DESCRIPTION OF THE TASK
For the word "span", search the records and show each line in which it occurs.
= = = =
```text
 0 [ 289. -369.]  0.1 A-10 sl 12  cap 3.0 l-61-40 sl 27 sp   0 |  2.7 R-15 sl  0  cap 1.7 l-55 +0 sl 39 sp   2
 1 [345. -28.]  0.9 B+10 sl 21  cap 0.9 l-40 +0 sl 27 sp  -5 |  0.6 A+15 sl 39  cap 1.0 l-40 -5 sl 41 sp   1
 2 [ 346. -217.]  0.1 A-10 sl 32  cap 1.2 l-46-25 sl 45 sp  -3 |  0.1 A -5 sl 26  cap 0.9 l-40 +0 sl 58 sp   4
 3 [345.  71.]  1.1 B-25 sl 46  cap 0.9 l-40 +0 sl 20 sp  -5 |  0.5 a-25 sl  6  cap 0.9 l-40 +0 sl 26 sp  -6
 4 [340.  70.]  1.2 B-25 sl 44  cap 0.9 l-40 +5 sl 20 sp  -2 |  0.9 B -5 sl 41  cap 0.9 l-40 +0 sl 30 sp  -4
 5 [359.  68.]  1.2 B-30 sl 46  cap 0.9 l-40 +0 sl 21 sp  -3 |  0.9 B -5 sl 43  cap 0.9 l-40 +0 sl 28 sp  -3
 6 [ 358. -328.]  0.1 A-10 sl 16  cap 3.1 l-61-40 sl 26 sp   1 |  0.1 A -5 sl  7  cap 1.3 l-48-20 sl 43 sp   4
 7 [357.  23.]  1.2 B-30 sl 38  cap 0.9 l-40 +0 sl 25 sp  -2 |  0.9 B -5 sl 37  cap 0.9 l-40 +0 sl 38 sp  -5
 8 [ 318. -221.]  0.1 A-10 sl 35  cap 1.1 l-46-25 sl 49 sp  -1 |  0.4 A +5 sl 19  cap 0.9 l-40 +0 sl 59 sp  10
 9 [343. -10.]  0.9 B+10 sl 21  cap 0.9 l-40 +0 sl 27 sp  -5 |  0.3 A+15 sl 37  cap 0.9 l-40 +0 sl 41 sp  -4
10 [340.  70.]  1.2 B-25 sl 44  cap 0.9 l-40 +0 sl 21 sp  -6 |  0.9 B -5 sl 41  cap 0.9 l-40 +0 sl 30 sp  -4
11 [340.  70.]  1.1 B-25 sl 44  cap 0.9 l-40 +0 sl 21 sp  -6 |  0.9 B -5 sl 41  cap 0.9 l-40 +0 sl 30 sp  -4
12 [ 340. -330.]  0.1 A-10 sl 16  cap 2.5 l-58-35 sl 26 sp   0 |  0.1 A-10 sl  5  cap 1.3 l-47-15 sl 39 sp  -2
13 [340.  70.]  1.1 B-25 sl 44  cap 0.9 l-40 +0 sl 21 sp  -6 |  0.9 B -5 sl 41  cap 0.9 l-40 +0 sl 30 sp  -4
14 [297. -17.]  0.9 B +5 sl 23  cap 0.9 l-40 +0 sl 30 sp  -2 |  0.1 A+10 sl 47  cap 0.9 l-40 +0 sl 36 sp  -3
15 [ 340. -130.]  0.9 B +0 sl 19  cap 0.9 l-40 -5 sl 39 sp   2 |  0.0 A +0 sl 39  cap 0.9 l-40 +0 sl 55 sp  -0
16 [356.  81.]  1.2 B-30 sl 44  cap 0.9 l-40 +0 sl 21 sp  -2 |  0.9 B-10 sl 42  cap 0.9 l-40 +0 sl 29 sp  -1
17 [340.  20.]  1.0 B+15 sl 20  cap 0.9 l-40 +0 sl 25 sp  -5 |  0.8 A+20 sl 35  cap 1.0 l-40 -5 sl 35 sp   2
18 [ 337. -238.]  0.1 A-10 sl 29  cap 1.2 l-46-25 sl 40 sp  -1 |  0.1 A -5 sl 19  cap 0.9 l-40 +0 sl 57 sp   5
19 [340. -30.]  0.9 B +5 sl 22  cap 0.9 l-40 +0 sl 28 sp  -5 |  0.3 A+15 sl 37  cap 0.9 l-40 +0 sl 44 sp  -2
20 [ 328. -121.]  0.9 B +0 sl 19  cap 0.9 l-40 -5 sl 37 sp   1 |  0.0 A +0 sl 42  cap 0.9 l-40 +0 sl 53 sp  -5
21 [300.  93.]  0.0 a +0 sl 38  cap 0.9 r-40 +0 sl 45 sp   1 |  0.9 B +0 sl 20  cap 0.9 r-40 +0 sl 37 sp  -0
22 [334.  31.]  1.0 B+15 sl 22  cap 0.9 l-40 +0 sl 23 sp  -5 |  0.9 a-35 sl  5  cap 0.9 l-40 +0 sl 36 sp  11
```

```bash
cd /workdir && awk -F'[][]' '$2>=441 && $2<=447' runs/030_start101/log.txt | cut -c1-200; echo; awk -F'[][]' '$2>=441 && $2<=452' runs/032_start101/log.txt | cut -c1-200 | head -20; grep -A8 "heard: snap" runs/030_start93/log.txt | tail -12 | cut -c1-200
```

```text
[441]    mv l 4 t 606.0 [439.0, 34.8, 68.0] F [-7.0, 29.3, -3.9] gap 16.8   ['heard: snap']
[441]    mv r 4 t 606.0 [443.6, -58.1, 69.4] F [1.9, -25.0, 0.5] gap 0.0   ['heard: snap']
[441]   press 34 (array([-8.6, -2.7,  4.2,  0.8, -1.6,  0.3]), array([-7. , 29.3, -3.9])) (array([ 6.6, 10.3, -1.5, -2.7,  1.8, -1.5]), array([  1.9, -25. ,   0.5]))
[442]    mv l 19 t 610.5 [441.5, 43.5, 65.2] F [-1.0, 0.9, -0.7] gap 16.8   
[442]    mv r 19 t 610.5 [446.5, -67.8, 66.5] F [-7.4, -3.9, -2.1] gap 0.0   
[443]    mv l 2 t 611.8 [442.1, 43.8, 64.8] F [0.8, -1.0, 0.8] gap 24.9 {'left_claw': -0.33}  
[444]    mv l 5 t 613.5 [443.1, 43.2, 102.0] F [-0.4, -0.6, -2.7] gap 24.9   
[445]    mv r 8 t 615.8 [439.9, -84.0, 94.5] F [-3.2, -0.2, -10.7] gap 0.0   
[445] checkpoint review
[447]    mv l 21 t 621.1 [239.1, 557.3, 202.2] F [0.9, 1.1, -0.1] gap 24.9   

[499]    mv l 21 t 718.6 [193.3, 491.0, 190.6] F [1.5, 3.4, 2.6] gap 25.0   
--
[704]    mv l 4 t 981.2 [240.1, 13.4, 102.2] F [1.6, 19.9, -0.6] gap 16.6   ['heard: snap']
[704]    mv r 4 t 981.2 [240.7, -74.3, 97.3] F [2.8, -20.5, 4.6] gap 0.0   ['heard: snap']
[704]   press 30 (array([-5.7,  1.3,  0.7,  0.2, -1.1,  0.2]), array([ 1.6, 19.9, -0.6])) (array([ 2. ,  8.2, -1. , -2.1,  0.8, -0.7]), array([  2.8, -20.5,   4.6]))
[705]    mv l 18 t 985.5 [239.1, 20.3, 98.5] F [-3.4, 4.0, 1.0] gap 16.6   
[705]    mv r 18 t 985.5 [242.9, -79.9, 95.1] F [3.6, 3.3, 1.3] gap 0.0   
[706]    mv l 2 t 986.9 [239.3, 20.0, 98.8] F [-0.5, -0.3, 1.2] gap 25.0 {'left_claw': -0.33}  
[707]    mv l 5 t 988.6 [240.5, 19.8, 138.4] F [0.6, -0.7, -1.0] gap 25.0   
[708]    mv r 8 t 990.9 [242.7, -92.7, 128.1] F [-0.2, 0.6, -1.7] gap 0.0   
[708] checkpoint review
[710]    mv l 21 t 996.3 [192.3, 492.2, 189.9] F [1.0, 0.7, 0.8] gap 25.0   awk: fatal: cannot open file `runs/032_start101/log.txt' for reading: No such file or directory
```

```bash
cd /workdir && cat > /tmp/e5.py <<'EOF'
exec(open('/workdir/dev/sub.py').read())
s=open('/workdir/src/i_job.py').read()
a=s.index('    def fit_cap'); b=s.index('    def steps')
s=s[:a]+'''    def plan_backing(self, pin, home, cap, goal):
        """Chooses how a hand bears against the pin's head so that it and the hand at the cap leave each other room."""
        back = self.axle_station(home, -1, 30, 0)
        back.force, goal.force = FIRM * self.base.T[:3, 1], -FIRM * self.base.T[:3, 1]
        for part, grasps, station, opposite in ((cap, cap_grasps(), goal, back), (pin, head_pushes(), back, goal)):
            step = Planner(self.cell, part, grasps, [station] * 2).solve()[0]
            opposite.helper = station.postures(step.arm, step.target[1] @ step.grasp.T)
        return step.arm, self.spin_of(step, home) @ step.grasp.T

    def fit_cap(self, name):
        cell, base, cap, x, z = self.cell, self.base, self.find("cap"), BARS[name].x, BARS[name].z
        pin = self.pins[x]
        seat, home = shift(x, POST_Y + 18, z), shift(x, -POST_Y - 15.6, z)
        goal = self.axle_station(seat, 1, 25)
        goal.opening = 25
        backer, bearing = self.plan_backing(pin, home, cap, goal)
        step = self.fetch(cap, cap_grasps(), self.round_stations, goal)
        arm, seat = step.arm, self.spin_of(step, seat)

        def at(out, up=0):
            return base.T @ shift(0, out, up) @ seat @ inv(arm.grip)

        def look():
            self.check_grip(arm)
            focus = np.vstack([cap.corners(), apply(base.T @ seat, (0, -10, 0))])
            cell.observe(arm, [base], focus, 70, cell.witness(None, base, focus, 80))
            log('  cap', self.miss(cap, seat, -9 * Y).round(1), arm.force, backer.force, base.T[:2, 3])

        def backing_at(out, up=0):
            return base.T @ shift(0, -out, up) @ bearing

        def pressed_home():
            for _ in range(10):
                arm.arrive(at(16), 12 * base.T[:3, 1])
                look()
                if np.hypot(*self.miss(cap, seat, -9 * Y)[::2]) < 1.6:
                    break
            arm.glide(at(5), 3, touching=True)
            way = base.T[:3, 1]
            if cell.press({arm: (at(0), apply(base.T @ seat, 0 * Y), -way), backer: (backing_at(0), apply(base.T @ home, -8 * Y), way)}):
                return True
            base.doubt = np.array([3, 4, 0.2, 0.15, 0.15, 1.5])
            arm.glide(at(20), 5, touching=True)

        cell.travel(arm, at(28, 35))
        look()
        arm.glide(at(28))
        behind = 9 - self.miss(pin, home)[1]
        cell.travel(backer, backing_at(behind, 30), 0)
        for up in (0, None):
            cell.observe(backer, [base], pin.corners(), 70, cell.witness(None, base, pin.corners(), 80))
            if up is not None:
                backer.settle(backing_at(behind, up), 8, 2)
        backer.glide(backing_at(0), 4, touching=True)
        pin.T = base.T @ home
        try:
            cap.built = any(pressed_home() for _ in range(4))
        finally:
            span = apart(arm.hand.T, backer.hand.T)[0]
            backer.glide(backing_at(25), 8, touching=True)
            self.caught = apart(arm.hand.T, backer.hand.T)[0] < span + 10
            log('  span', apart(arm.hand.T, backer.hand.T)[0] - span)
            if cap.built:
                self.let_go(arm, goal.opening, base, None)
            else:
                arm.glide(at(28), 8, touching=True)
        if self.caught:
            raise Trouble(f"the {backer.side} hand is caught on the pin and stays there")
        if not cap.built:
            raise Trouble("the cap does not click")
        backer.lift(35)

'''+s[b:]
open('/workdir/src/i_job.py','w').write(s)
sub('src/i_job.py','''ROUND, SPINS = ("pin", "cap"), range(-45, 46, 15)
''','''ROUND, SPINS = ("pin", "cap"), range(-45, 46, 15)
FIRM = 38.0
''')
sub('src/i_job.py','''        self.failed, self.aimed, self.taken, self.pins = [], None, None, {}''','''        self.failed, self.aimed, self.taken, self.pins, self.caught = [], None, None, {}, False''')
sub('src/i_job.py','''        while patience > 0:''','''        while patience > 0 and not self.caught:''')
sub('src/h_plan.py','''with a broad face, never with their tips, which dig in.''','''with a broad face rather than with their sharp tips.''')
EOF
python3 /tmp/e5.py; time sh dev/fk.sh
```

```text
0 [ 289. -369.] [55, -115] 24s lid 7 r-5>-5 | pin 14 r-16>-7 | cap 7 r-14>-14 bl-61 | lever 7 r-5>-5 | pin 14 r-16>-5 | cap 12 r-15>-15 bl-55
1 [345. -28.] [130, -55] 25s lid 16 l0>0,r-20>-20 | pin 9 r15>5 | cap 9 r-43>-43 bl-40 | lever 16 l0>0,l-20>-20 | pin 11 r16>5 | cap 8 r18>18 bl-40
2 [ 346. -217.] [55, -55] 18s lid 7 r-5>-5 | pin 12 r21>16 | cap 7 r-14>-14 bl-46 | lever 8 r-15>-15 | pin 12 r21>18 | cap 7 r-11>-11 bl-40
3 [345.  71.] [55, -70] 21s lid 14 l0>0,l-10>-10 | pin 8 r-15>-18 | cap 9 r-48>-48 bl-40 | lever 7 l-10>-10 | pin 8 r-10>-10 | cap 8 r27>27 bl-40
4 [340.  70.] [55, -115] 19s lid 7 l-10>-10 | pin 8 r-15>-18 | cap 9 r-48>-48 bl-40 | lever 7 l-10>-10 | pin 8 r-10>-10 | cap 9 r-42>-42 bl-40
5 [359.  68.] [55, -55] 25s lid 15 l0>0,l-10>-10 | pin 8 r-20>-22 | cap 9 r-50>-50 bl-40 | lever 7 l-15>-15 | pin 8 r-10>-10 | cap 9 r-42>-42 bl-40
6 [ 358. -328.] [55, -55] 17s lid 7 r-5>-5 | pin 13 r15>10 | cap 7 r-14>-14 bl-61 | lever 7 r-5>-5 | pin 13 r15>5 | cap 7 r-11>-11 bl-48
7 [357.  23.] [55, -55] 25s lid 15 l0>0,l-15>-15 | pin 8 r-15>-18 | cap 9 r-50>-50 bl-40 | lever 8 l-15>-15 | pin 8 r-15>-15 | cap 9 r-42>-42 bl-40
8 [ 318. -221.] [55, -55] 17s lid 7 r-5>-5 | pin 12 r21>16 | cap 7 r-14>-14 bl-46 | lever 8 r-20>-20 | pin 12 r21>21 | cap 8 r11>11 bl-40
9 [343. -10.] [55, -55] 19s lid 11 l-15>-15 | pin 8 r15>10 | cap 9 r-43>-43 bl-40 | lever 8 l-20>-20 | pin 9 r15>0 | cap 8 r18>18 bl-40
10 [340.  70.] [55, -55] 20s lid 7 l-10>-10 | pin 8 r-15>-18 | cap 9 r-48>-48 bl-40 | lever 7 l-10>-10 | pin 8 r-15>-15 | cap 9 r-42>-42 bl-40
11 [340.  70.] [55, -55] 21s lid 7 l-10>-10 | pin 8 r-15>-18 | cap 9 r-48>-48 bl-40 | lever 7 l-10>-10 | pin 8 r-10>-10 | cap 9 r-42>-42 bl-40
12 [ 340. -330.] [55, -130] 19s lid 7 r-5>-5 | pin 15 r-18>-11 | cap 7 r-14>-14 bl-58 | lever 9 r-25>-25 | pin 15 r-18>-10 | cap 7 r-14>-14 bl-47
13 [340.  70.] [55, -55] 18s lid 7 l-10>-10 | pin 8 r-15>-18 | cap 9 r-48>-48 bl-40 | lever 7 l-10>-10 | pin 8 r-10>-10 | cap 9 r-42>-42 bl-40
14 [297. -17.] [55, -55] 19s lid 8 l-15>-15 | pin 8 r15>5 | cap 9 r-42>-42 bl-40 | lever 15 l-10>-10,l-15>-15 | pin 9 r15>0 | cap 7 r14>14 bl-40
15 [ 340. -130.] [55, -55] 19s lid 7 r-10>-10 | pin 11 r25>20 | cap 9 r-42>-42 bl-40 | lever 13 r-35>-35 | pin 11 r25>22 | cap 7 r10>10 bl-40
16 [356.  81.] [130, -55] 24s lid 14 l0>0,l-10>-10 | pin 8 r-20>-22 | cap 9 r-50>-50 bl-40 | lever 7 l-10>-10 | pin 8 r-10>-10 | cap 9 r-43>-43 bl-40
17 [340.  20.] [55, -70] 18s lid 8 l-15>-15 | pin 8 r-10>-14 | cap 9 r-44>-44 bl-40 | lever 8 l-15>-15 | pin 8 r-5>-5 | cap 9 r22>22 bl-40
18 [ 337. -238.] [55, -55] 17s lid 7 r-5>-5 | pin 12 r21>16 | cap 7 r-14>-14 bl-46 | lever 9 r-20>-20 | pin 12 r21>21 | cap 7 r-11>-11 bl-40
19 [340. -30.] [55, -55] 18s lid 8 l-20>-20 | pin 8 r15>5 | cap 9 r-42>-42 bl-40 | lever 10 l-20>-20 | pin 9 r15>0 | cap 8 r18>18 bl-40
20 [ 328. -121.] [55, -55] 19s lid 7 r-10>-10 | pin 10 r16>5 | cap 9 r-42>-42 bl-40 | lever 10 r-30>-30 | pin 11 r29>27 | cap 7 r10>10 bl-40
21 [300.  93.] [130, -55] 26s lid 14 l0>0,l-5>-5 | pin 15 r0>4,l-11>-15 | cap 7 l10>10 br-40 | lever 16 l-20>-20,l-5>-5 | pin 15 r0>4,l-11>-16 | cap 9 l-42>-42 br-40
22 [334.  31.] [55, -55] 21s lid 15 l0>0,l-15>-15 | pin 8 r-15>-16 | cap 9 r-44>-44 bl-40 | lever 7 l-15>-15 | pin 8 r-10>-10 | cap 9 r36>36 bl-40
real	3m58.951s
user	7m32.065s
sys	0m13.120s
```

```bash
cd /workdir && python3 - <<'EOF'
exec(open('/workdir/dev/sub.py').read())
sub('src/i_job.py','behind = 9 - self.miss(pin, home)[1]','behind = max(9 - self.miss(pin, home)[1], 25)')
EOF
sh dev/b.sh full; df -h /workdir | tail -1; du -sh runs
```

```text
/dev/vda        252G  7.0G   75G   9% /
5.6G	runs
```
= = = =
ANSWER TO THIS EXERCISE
            span = apart(arm.hand.T, backer.hand.T)[0]
            self.caught = apart(arm.hand.T, backer.hand.T)[0] < span + 10
            log('  span', apart(arm.hand.T, backer.hand.T)[0] - span)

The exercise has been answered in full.